Assertion queries: Literals and sets

SpahQL does support literals - strings, integers, floats, true, false and null may all be used directly in SpahQL queries:

3 // the number 3
"foo" // the string "foo"
'foo' // the string "foo"
true // boolean true
false // boolean false
null // null

All comparisons in SpahQL are set comparisons. A query like /foo returns a set of results. A literal like 3 or "somestring" is considered to be a set containing a single entity. Literals may be wrapped in {} mustaches and seperated with commas to create in-place sets:

// a set containing the string "3" and the number 3.
{"3",3}

Sets may also be built from a combination of literals and queries:

// a set containing the string "3", all the results from the 
// query "/bar" and the string "foo".
{"3",/bar,"foo"}
// note that the set is flattened - the results from "/bar"
// are appended to the set in-place. If /bar returned values "a" and "b",
// this set would look like: {"3","a","b","foo"}

You may also create ranges:

{"a".."c"} // a set containing "a", "b" and "c"
{0..3} // a set containing 0, 1, 2 and 3.
{"a"..9} // COMPILER ERROR - sets must be composed of objects of the same type.
{"a"../foo/bar} // COMPILE ERROR - ranges do not support path lookup.

Comparison operators

SpahQL's set arithmetic uses simple operators:

  • Set equality ==

    Asserts that both the left-hand and right-hand sets have a 1:1 relationship between their values. The values may come from different paths in the state, or be literals. The values do not have to be in the same order. Each value has its equality checked based on its type. See Object equality.

      // Always true:
      Spah.state.assert("1 == 1"); // integers
      Spah.state.assert("'foo' == 'foo'"); // strings
      Spah.state.assert("true"); // boolean
      Spah.state.assert("/myHash == /myHash"); // queries
      Spah.state.assert("{1,2,3} == {1..3}"); // set literals
      
      // Always false:
      Spah.state.assert("1 == '1'"); // mixed types
      Spah.state.assert("true == false"); // boolean comparison
      Spah.state.assert("false"); // boolean
      Spah.state.assert("/myHash == /myArr"); // queries
      Spah.state.assert("{1,2,3} == {'a'..'z'}"); // set literals
    
  • Set inequality !=

    Asserts that the sets are not identical under the rules of the == operator.

  • Subset of }<{

Asserts that the left-hand set is a subset of the right-hand set.

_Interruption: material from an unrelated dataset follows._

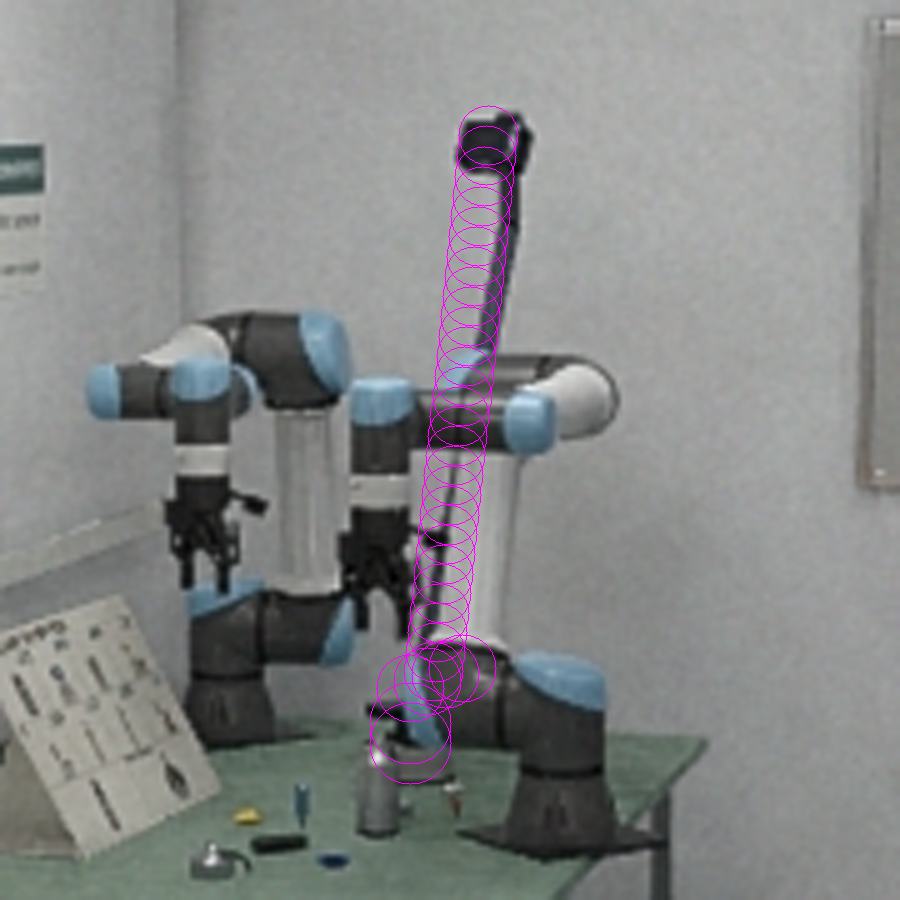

All values present in the left-hand set must have a matching counterpart in the right-hand set.

  • Superset of }>{

    Asserts that the left-hand set is a superset of the right-hand set. All values present in the right-hand set must have a matching counterpart in the left-hand set.

  • Joint set }~{

    Asserts that the left-hand set contains one or more values that are also present in the right-hand set.

  • Disjoint set }!{

    Asserts that the left-hand set contains no values that are also present in the right-hand set.

  • Rough equality ~=

    Asserts that one or more values from the left-hand set are roughly equal to one or more values from the right-hand set. See Object equality.

  • Greater than (or equal to) >= and >

    Asserts that one or more values from the left-hand set is greater than (or equal to) one or more values from the right-hand set.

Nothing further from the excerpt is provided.